Hearts

    Last week we did a Harkness on The Broken Heart by John Donne and Symptoms of Love by Robert Graves. I found this Harkness especially interesting and insightful. Although Donne and Graves were centuries apart, they both managed to display the chaotic and all-consuming nature of love (although is VERY different ways).

    Donne's The Broken Heart really zooms in on the destruction. He doesn't just say a few sentences about heartbreak, he turns it into this dramatic piece on the obliteration left behind. Love doesn't just hurt, it shatters like glass, "at one first blow did shiver it as glass." His imagery is very prevalent and extreme sort of, but it matches the overall meaning of his poem. His use of hyperbole, like comparing love to the plague and gunpowder exploding in an instant emphasizes how overwhelming and irreversible it is. Donne's extended metaphor of love as a "tyrant pike" swallowing its prey whole shows the severity he wants to convey to the readers.
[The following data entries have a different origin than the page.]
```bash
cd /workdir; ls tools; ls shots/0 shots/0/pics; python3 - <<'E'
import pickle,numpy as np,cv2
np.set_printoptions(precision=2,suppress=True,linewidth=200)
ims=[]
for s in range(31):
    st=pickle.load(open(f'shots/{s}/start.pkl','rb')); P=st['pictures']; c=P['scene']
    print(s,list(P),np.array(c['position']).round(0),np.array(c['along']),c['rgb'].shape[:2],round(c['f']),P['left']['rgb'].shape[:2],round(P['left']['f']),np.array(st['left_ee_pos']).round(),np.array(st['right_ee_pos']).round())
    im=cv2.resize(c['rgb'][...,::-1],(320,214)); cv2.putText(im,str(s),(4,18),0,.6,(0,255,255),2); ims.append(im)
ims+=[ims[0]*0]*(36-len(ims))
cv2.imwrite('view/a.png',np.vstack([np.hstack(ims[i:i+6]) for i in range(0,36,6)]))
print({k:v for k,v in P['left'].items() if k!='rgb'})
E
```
    Graves, on the other hand, takes a more psychological approach in Symptoms of Love. Instead of the dramatic scenery that Donne portrayed, Graves describes love as an affliction, "a universal migraine." He describes the ailments of love as a disease of some sort, it clouds judgment, causes paranoia, and fills the mind with obsessive waiting and longing. The short, fragmented lines and minimal punctuation creates this sense of restlessness I felt while reading his poem. This mimics the anxious anticipation of a lover waiting for some sign that might not ever happen. His imagery of "lean figures", "laggard dawns", and "nightmares" shows love as something that dissolves stability and reason. 

    The main difference I noticed between Donne and Graves is that the former writes love like an explosion while the latter imagines it as a slow-burning fever. However, both poets took an interesting approach to one of the most common themes--love. I found it intriguing that two poets could write about love so similarly yet so differently all at once.